ArticlesVolume 41, No. 3 (2018)

Author-Centered Copyright Enforcement?

Kimberlee Weatherall

Professor of Law, The University of Sydney, University of Sydney Law School.


This Symposium explores our flexibility within international copyright law to better serve the purposes of copyright and, specifically, to benefit the individual human creators (authors) of our cultural and intellectual heritage.1  Where other contributions consider the potential for a different allocation of rights, here I explore the potential for author-centered copyright enforcement:  could we frame copyright enforcement practices and remedies with the explicit goal of promoting the interests of authors?  Could enforcement reform avoid the zero-sum game that pits homogenous and undifferentiated “copyright interests” (authors and publishers) against the rest of the world (commercial infringers, users, intermediaries, and others)?  The international legal framework governing copyright enforcement is relatively open-textured.  It is worth at least considering whether we could tailor civil enforcement procedures and remedies so that authors can win without ever more draconian enforcement.2

Apart from certain very specific contexts—such as moral rights3—authors are rarely recognised as having interests in enforcement distinct from those of other right holders.  But although authors and cultural intermediaries (publishers, record companies, and other disseminators of content) “do market battle shackled one to another as they do battle with users” with the “prime aim” of “driv[ing] away pirates and freeloaders and [extracting] returns from licensees,”4 their interests when infringement is alleged are not co-extensive.  The division of risks and rewards in litigation can reflect well-known imbalances in bargaining power between authors and disseminators.5  Contracts may allocate significant litigation risk to authors, while allocating litigation decision-making and rewards to the entity that owns copyright.6  Authors have distinct moral claims, and personal interests not likely to be felt with the same intensity by publishers or record companies.7  Further, needs and desires of authors can conflict with those of investors.8

I have argued elsewhere for better recognition of the personhood and interests of defendants in thinking about copyright procedures and remedies9 and, in other earlier work, focused on how we might get better value from the public investment in copyright enforcement.10  So my purpose here is not to advocate for a model, but rather, to demonstrate that there are author-friendly alternatives to the constant upwards ratchet of copyright enforcement reform.

© 2018 Weatherall.  This is an open access article distributed under the terms of the Creative Commons Attribution License, which permits unrestricted use, distribution, and reproduction, provided the original author and source are credited.

  1. “Authors” here is used in the copyright law understanding, extending to all human creators of copyright-protected subject matter, including artists, computer programmers, composers, etc.  See Jane Ginsburg, The Concept of Authorship in Comparative Law, 52 DePaul L. Rev. 1063, 1064 (2003) (“in copyright law, an author is (or should be) a human creator who, notwithstanding the constraints of her task, succeeds in exercising minimal personal autonomy in her fashioning of the work”).  I acknowledge that human creators extend beyond this set, to include performers, but am not focused on their potential claims to consideration.  See generally Ruth Towse, The Singer or the Song?
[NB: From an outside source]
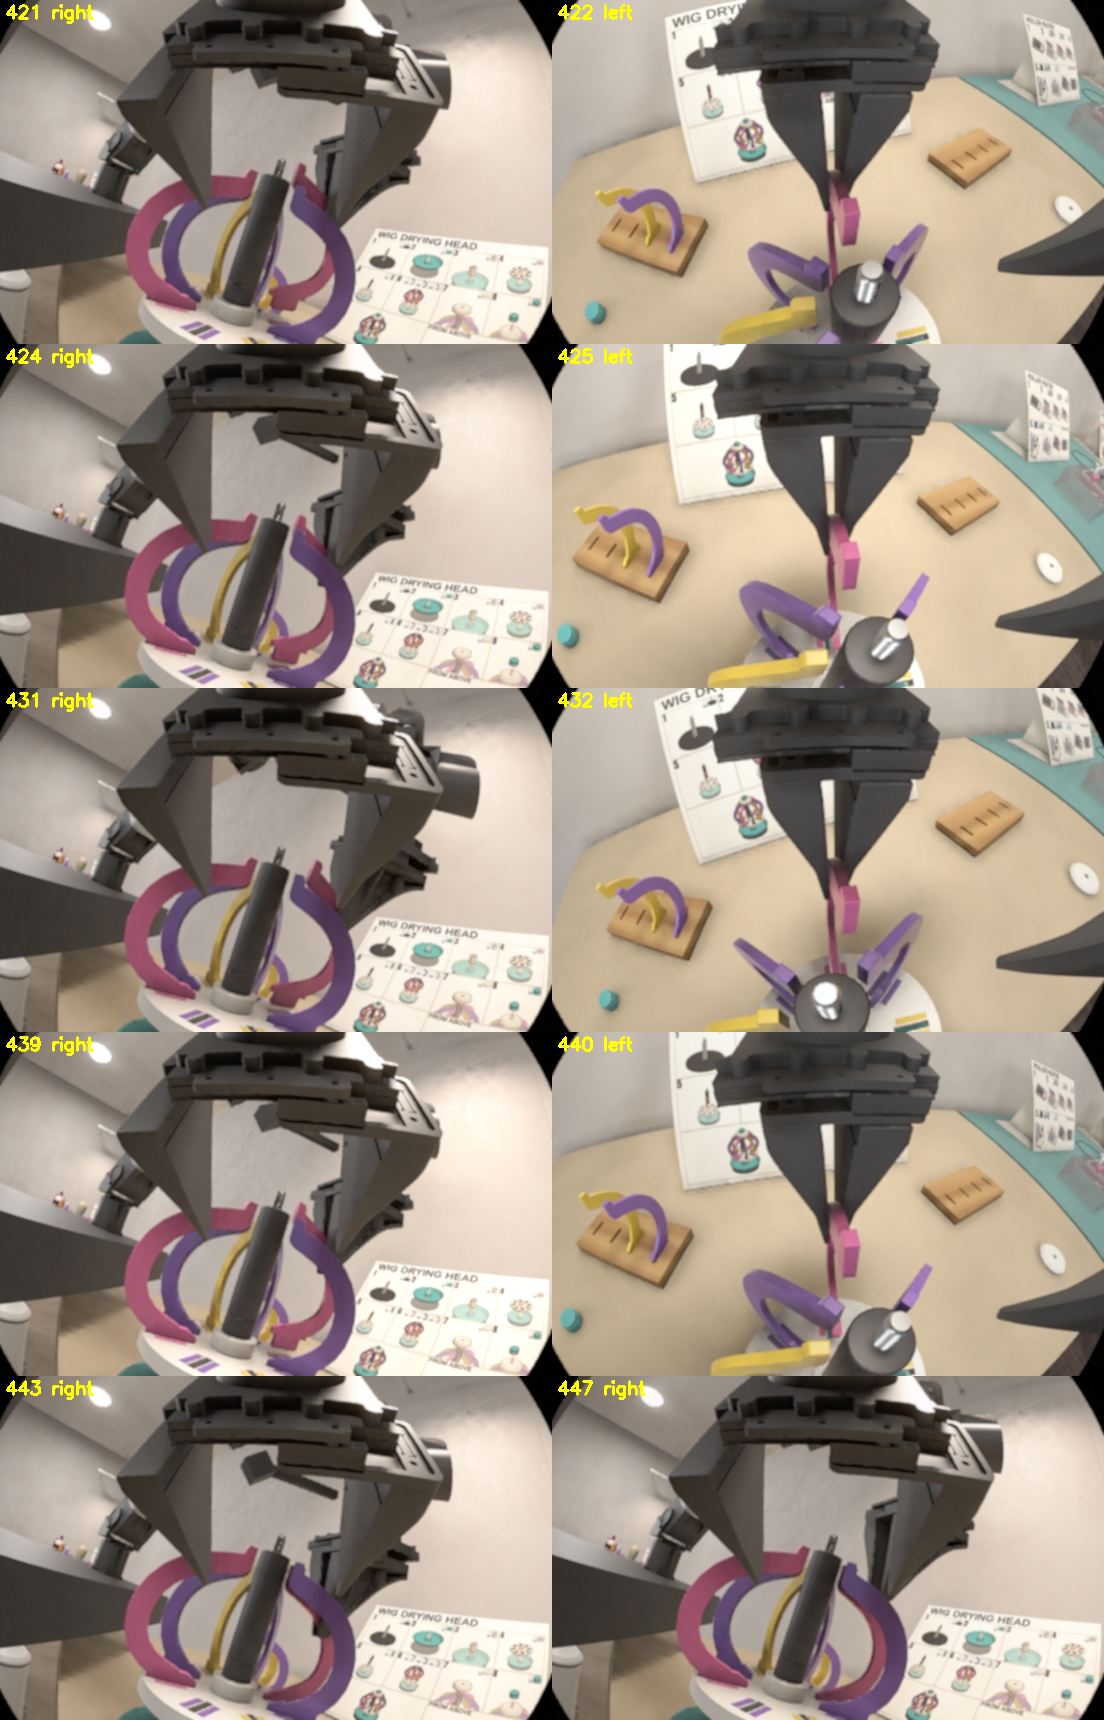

Developments in Performers’ Rights from the Perspective of a Cultural Economist, 3 Rev. Law & Econ. 745 (2007).
  2. Copyright infringement is also, in some circumstances, a criminal offence. Whilst more consequential for defendants, in general, criminal enforcement cannot be relied upon by authors:  illegal activity can be brought to the attention of authorities, but pursuit and prosecution is ultimately at the discretion of the state, and in most systems, monetary judgement or penalty flows to the state.  Criminal enforcement is therefore not a focus here.
  3. Berne Convention for the Protection of Literary and Artistic Works, Sept. 9, 1886, as revised July 24, 1971, and as amended Sept. 28, 1979, S. Treaty Doc. No. 99-27 (1986), (hereinafter Berne Convention).
  4. William Cornish, The Author as Risk-Sharer, 26 Colum. J.L. & Arts 1, 2 (2002).
  5. On these imbalances, see generally Richard E. Caves, Creative Industries: Contracts Between Art and Commerce (2000) (outlining reasons for imbalances in negotiating power as between individual creators and the larger investors); Ruth Towse, Copyright and Cultural Policy for the Creative Industries, in Economics, Law and Intellectual Property 427, 427 (Ove Granstrand ed., 2003) (firms in the creative industries are able to “free-ride” on the willingness of artists to create and the structure of artists’ labour markets, characterised by short term working practices and oversupply, making it hard for artists to appropriate rewards.); Ruth Towse, Copyright and Economic Incentives: An Application to Performers’ Rights in the Music Industry, 52 Kyklos 369 (1999) (hereinafter Towse, Performers’ Rights) (discussing the principal/agent relationship between authors and publishers).
  6. Stop Forcing Authors to Take Unlimited Financial Risks, The Authors Guild (Dec. 18, 2015), (highlighting contracts that require authors to give indemnities to publishers against suits for copyright infringement, defamation/libel/slander etc. . .).
  7. These are generalities, although some publishers are no doubt personally attached to their publications.  Further, not all authors have the same kinds of interests.  See Martin Senftleben, Copyright, Creators and Society’s Need for Autonomous Art–the Blessing and Curse of Monetary Incentives, in What if we could Reimagine Copyright? 25 (Rebecca Giblin & Kimberlee Weatherall eds., 2017) (discussing different interests of the popular artist and the member of the avante garde).  For examples of intra-artist conflicts, see generally Rogers v. Koons, 960 F.2d 301 (2d Cir. 1992) (appropriation artist against commercial photographer); Cariou v. Prince, 714 F.3d 694 (2d Cir. 2013) (appropriation artist against anthropologist photographer).
  8. Academic authors’ desire for maximum dissemination is an obvious example, but another would be the potential conflict around the value of scarcity in the visual arts.  See Caves, supra note 5.
  9. Kimberlee Weatherall, Provocations and Challenges Concerning Enforcement and Civil Procedure in IP, in Intellectual Property And General Legal Principles: Is IP a Lex Specialis? 181 (Graeme B. Dinwoodie ed., 2015) (highlighting important substantive concerns and values discussed in the general academic literature on procedures and the justice system such as the need to respect the rights of all participants in legal procedures and facilitate participation by plaintiffs/claimants and defendants/respondents so that they are invested in the result even if adverse to their interests.  I argued that unless we bring this other set of values into our thinking, we risk focusing only on the needs of IP rights holders, and treating defendants as the means to an end.)
  10. Kimberlee Weatherall, A Reimagined Approach to Copyright Enforcement from a Regulator’s Perspective, in What if we could Reimagine Copyright? 281, 294–312 (Rebecca Giblin & Kimberlee Weatherall eds., 2017) (imagining how a public copyright enforcer might act).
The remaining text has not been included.